I do not denounce him as a coward – such language is unfitted for this audience – but if he wishes to patch up his reputation for courage, now greatly on the wane, he will certainly have an opportunity of doing so whenever he makes known his desire in the premises. At present, he is shielded by his age, his open disavowal of the obligatory force of the laws of honor, and his Senatorial privileges.

Benton was understandably outraged. However – and despite his reference to the “the cudgel” -- what is most surprising is that Benton did not attack Foote then and there, or at least directly threaten to do so:
Is a Senator to be blackguarded here in the discharge of his duty, and the culprit go unpunished? Is language to be used here which would not be permitted to be used in the lowest pot-house, tavern, or oyster cellar, and for the use of which he would be turned out of any tavern by a decent landlord?

The VICE PRESIDENT. The Senator is called to order.

Mr. BENTON. If such things are to go on, and he is to persist in such blackguardism here, in a place where the cudgel cannot be applied to him, we must have the public indignation brought upon him, until the public sentiment shall make him behave with the propriety due to the Senate.

The next day, March 26, 1850, Benton was less restrained. In the morning, Benton read reports of Foote’s speech in the newspapers, and those reports apparently set him off again. When the Senate convened, Benton gained the floor. Quoting from Foote’s speech, as reported in the press, he denounced Foote’s accusations as a pack of lies. And this time he indicated that he would “resist” and “protect myself” against any further insults (emphasis added):
“At present he is shielded by his age, his open disavowal of the obligatory force of the laws of honor, and his Senatorial privileges.” Shielded by his age! by his age! Sir, let any person insult me where an appropriate chastisement can be employed, and inflicted upon blackguardism, and he will find out whether I am not young enough to resist; he will find out my age without consulting any calendar at all.

* * *

“His Senatorial privileges!” Sir, I claim no Senatorial privileges – I claim no privilege of attacking any person on this floor – I claim no privilege of insulting anybody here. I have never done it in the thirty years I have been here; I have never begun to insult any one; but if it is begun with me, although I may bear with insults a long time, yet, when once I take notice of it, there shall be an end, one way or the other. And if the Senate does not know that it is a Senate – if this Senate does not protect itself from scenes which would disgrace the veriest brothel – if this Senate permits language to be used here which cannot be used in the filthiest brothel in the Five Points, or in the suburbs of the city – if they permit such language to be used here, and to be used here with respect to me, I mean from this time forth to protect myself, cost what it may.

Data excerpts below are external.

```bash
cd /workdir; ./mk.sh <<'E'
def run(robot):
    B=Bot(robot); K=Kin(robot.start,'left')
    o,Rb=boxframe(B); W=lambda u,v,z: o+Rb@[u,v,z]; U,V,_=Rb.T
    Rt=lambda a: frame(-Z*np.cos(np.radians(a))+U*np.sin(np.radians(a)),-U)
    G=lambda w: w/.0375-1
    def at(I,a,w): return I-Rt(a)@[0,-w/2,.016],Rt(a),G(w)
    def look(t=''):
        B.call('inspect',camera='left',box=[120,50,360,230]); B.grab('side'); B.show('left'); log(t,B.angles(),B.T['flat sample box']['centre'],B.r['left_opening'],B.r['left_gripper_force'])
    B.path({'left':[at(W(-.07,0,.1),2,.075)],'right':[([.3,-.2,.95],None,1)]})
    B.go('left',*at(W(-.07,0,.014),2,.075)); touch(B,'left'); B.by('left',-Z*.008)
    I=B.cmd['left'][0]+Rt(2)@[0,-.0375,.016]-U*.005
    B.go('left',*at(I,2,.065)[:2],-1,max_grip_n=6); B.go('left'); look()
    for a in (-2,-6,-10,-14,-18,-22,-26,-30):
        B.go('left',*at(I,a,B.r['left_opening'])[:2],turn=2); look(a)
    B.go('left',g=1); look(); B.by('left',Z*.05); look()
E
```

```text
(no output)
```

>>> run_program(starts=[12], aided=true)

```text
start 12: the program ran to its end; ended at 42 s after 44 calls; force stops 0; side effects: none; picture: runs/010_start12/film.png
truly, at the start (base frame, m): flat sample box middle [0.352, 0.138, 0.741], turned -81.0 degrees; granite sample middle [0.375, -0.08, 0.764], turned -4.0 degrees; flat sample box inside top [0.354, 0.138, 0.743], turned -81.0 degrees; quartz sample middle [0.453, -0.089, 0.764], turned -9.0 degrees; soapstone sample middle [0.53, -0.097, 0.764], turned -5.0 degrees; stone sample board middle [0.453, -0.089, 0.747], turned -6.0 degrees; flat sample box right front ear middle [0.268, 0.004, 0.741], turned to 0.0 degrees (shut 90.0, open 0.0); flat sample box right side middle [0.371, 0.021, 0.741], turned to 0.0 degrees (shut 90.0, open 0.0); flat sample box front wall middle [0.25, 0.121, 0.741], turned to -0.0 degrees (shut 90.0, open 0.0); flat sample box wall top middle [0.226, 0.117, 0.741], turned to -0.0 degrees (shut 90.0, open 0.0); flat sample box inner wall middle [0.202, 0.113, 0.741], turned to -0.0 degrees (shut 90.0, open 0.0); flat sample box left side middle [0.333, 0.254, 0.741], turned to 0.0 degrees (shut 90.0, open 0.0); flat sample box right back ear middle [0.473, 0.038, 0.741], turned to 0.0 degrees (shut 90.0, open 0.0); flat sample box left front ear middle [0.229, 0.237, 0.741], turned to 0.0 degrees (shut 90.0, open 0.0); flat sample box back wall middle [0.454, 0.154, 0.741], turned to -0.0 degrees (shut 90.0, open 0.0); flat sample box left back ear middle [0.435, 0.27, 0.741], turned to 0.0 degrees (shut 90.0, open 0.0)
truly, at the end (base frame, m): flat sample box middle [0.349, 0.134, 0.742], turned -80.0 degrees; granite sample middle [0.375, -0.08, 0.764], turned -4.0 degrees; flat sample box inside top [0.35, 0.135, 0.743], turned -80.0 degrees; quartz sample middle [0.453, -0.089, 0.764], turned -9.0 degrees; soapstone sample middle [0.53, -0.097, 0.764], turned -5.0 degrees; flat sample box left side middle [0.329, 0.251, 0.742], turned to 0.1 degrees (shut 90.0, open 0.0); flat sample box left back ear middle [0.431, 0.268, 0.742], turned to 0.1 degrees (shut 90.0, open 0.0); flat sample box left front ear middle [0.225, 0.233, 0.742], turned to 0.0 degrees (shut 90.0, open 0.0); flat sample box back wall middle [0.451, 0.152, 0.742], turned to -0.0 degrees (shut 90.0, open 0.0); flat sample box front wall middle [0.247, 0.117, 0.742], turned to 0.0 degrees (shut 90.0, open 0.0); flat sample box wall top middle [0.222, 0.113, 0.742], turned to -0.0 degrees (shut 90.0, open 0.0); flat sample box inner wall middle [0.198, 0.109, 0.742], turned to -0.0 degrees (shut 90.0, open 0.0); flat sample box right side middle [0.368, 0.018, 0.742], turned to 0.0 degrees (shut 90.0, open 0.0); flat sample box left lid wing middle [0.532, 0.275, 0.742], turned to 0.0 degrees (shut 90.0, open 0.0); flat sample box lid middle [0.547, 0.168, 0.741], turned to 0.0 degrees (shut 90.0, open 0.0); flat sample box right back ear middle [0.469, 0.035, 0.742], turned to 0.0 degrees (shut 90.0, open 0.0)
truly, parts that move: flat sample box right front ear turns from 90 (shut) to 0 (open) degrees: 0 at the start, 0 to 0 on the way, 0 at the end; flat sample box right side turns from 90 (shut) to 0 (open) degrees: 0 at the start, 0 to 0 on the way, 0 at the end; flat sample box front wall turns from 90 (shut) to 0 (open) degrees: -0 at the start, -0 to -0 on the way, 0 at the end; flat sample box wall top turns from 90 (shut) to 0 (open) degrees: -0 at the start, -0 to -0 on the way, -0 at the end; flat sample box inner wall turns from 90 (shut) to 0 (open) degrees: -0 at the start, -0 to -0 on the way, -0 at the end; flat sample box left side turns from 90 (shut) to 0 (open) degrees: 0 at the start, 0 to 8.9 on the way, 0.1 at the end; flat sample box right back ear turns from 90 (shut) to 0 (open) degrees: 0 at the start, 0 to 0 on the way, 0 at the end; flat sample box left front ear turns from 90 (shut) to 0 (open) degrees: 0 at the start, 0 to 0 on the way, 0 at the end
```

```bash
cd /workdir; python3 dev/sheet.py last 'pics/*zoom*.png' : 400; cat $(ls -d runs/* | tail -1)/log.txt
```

In the aftermath of the pistol-pulling incident on April 17, Foote protested that he had armed himself because he feared for his own safety. Foote’s reference to a “cudgel” suggests that he was referring back to Benton’s use of the term on March 26 (although admittedly March 26 was not “the other day” as of April 17, and Benton had not “menaced” him with a cudgel):
Mr. FOOTE. I am perfectly cool, and I feel the gravity of the occasion as deeply as others. . . . I have never threatened a human being with personal attacks in my life, and of course I have never executed a threat of that kind in my life. I have never worn arms to make an attack on any person, and have never worn arms at all in the Senate except when menaced, as I was the other day in the Senate with a cudgel. My friends urged upon me that, being diminutive in size and quite feeble in health, I should at least wear arms for my own defence. It was a novel thing to me, for I am not in the habit of doing it, and I put on arms, supposing it possible that I might be attacked after what had occurred, simply for the purpose of defending myself.

Foote surely provoked Benton on purpose on March 26, and Benton’s reactions were predictable and understandable. But even so, under the circumstances, Foote’s fears may not have been unreasonable.